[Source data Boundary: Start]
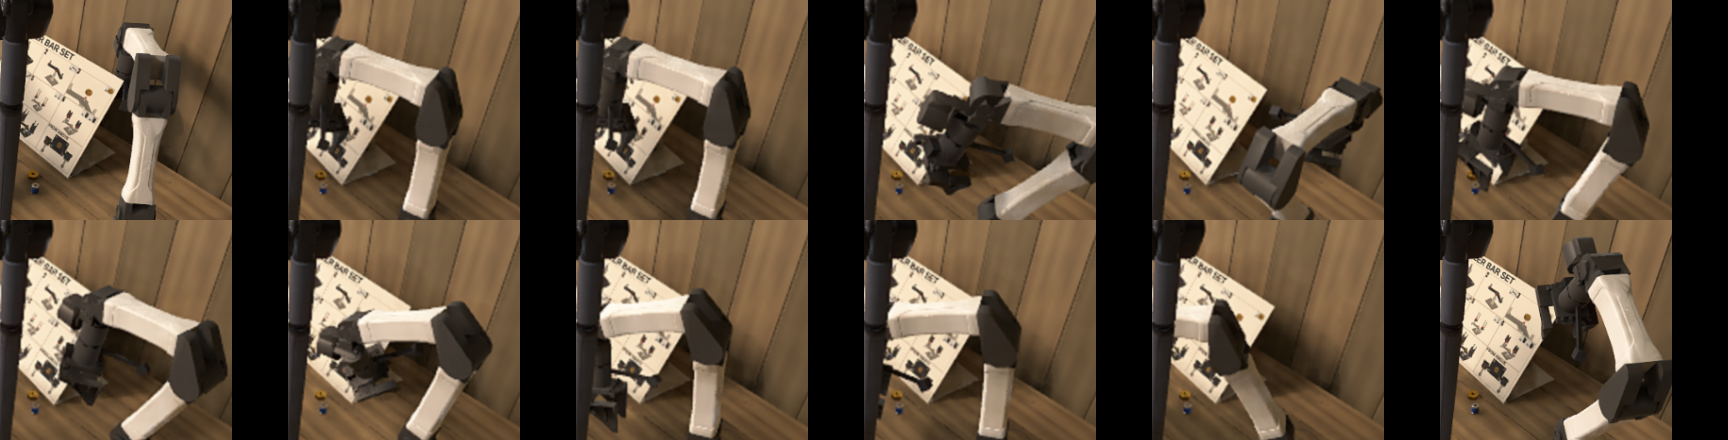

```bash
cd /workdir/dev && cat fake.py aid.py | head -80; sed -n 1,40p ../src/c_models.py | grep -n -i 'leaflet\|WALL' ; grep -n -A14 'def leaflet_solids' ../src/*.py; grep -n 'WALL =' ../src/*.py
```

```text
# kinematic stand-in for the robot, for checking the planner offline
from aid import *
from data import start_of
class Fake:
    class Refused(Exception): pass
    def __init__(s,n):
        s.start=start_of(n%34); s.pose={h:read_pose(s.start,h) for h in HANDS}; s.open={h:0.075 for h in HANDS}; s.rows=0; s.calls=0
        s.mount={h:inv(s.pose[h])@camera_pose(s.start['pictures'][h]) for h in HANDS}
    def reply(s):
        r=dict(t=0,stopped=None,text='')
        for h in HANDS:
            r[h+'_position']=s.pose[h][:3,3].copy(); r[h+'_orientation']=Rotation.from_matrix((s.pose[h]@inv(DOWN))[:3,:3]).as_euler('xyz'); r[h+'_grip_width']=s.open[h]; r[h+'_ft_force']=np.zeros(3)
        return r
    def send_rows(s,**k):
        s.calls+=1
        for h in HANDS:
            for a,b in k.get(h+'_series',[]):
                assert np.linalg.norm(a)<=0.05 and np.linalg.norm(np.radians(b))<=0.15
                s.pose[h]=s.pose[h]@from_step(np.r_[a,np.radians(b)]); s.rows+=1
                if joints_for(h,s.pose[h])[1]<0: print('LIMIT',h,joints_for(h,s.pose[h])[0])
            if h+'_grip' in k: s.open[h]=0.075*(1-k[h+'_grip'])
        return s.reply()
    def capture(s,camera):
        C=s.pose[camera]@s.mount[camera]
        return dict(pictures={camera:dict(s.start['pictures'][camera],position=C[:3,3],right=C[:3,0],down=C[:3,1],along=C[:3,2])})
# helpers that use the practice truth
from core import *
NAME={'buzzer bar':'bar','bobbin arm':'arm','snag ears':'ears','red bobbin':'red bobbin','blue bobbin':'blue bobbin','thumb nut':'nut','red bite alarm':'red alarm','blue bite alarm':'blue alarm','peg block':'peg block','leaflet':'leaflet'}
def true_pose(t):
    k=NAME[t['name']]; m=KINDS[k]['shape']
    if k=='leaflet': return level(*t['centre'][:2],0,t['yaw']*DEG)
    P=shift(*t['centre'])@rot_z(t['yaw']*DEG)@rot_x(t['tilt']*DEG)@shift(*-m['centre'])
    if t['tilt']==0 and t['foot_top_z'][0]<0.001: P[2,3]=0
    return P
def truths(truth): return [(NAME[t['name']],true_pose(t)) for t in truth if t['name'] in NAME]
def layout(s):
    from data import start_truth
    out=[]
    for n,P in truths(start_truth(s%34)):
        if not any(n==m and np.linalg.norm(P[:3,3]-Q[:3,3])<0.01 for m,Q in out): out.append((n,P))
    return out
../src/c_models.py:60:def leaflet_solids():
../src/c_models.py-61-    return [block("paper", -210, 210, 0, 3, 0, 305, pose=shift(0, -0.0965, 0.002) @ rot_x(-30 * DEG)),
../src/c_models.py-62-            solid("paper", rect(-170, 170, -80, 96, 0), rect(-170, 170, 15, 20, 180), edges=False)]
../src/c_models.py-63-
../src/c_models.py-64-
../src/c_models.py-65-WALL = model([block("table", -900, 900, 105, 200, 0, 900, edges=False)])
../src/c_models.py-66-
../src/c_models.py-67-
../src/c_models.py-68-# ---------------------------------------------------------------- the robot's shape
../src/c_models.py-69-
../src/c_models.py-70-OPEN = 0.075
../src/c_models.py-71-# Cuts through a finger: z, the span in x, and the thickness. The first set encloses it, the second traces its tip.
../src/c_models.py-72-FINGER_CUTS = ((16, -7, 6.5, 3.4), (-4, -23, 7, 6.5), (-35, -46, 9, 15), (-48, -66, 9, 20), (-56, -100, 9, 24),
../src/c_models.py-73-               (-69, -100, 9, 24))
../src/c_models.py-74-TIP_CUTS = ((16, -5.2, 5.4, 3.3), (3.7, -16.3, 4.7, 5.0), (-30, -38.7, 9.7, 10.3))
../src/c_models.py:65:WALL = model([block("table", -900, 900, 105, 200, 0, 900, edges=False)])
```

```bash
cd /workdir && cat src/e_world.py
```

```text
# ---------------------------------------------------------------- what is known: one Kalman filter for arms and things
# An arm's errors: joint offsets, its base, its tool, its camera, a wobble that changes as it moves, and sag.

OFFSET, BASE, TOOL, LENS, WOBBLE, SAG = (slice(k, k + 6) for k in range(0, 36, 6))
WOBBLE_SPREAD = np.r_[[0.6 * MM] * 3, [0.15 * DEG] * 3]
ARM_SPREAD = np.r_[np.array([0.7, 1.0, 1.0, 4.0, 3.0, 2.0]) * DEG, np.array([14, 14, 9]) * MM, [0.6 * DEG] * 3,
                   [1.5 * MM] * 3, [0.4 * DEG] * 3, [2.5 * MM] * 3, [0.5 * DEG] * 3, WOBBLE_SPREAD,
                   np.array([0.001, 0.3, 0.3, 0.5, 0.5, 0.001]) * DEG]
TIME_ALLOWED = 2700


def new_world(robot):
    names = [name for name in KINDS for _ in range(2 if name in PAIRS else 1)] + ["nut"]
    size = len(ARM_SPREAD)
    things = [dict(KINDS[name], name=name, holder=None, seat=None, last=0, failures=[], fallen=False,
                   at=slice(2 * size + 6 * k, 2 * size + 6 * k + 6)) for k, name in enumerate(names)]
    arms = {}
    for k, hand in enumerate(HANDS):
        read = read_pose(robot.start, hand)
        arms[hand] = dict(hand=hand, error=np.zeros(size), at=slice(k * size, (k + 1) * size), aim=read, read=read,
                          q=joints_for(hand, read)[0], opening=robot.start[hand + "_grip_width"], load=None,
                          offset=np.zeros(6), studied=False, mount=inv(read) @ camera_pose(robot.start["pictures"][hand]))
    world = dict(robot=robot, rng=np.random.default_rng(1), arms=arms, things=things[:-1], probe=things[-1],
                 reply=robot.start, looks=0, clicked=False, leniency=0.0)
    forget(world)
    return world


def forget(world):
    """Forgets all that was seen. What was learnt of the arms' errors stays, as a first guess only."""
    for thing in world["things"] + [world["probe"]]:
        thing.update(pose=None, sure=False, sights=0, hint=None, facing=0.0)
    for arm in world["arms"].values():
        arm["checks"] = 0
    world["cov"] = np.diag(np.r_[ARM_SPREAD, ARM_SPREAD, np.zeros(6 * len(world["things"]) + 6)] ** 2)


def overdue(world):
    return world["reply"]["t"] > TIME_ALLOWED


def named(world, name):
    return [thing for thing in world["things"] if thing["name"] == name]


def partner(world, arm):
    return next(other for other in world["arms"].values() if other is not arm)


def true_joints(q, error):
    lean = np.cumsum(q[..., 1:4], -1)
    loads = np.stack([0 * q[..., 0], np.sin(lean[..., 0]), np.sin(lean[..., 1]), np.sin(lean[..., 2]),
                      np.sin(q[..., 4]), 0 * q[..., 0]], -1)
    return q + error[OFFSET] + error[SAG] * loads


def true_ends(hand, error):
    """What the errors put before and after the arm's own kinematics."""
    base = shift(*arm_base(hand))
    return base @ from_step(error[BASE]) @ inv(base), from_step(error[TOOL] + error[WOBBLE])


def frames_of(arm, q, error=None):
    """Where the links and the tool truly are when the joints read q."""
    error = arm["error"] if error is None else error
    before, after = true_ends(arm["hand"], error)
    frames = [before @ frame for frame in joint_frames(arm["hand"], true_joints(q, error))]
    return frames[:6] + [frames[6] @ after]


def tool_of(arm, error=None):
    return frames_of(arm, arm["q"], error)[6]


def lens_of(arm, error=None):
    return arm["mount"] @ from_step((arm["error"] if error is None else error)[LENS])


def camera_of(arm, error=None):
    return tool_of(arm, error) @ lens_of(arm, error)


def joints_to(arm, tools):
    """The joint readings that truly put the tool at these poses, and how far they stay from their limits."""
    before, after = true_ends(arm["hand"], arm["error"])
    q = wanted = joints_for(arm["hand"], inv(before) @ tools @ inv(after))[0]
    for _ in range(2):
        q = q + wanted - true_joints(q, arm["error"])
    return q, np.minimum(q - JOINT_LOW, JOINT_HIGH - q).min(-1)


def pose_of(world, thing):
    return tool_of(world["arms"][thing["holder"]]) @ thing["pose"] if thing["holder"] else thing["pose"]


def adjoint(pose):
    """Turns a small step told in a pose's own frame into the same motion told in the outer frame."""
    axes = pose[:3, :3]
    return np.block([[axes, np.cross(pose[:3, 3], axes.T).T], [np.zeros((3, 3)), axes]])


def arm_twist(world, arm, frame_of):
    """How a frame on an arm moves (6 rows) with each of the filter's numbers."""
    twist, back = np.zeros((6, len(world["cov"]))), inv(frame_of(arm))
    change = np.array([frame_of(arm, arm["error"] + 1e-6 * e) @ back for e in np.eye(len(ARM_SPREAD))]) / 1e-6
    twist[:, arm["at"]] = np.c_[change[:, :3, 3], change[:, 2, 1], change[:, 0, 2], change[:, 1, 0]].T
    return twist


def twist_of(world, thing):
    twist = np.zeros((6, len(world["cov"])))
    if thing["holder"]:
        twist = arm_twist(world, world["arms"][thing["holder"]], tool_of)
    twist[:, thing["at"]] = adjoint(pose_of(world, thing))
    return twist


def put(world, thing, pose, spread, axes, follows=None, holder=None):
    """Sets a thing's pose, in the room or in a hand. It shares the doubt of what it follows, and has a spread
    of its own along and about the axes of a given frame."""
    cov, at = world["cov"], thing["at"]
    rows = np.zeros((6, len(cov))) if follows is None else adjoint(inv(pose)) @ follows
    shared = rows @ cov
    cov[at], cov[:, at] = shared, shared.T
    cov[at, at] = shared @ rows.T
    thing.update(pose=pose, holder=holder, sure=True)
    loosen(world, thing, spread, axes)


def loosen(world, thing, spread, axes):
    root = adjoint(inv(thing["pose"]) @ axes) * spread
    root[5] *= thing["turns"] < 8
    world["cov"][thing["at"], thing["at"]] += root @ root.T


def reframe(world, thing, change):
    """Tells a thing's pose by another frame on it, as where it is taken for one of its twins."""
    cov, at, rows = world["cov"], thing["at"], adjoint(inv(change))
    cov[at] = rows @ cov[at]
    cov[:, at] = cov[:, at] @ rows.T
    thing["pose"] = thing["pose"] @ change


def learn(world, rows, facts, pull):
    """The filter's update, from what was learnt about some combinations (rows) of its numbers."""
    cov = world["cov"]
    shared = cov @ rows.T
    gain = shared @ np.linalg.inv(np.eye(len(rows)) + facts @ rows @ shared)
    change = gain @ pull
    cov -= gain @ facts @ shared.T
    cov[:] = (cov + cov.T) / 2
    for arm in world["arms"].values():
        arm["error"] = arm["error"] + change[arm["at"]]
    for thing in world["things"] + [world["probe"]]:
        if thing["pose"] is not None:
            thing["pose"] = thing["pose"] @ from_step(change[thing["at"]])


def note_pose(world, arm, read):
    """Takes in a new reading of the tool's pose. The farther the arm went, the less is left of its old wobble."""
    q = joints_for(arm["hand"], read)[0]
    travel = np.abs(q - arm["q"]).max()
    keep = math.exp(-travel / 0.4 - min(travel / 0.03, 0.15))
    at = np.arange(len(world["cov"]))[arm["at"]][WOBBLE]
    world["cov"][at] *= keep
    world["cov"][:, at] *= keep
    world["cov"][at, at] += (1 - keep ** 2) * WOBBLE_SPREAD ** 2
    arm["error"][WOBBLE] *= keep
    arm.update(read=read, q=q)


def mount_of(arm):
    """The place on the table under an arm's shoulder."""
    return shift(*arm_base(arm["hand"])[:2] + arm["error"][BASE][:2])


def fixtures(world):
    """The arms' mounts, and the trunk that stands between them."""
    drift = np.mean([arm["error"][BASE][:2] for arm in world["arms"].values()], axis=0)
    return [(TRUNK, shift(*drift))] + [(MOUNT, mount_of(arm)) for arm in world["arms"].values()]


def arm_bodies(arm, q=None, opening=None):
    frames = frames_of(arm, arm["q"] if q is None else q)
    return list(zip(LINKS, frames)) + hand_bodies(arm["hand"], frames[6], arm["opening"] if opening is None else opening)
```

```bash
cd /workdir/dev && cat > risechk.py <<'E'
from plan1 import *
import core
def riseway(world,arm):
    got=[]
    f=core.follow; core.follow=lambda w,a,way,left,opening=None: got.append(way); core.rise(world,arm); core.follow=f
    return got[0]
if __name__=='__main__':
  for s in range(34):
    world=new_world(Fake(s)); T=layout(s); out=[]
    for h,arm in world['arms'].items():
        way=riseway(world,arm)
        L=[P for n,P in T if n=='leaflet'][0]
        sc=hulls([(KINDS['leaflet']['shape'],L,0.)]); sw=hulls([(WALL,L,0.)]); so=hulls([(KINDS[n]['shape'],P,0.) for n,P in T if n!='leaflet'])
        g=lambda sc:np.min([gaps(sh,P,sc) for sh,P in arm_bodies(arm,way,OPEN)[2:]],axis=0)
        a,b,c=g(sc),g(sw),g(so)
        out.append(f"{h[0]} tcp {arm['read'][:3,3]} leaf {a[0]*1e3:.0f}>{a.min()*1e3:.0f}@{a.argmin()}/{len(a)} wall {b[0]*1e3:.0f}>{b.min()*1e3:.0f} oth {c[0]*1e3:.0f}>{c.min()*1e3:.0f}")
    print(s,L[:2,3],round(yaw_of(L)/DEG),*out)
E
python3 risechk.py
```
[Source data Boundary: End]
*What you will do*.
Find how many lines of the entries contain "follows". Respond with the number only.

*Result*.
3